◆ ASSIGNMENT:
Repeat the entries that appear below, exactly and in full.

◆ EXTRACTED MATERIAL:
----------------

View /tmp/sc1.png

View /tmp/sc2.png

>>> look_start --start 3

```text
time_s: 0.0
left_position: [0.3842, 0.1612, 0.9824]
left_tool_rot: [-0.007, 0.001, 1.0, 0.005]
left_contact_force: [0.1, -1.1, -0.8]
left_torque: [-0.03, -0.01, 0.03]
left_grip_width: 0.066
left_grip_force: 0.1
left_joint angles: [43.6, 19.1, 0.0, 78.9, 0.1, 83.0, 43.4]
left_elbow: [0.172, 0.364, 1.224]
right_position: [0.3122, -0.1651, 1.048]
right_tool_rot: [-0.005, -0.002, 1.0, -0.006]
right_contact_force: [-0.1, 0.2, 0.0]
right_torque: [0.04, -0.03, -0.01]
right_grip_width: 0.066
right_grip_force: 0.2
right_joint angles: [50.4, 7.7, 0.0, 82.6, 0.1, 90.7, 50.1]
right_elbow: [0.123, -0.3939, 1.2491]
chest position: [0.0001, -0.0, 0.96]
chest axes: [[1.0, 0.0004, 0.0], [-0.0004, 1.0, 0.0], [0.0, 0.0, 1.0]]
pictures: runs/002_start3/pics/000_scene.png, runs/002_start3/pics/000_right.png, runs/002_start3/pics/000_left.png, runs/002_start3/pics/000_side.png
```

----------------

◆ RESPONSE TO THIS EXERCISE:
View /tmp/sc1.png

View /tmp/sc2.png

>>> look_start --start 3

```text
time_s: 0.0
left_position: [0.3842, 0.1612, 0.9824]
left_tool_rot: [-0.007, 0.001, 1.0, 0.005]
left_contact_force: [0.1, -1.1, -0.8]
left_torque: [-0.03, -0.01, 0.03]
left_grip_width: 0.066
left_grip_force: 0.1
left_joint angles: [43.6, 19.1, 0.0, 78.9, 0.1, 83.0, 43.4]
left_elbow: [0.172, 0.364, 1.224]
right_position: [0.3122, -0.1651, 1.048]
right_tool_rot: [-0.005, -0.002, 1.0, -0.006]
right_contact_force: [-0.1, 0.2, 0.0]
right_torque: [0.04, -0.03, -0.01]
right_grip_width: 0.066
right_grip_force: 0.2
right_joint angles: [50.4, 7.7, 0.0, 82.6, 0.1, 90.7, 50.1]
right_elbow: [0.123, -0.3939, 1.2491]
chest position: [0.0001, -0.0, 0.96]
chest axes: [[1.0, 0.0004, 0.0], [-0.0004, 1.0, 0.0], [0.0, 0.0, 1.0]]
pictures: runs/002_start3/pics/000_scene.png, runs/002_start3/pics/000_right.png, runs/002_start3/pics/000_left.png, runs/002_start3/pics/000_side.png
```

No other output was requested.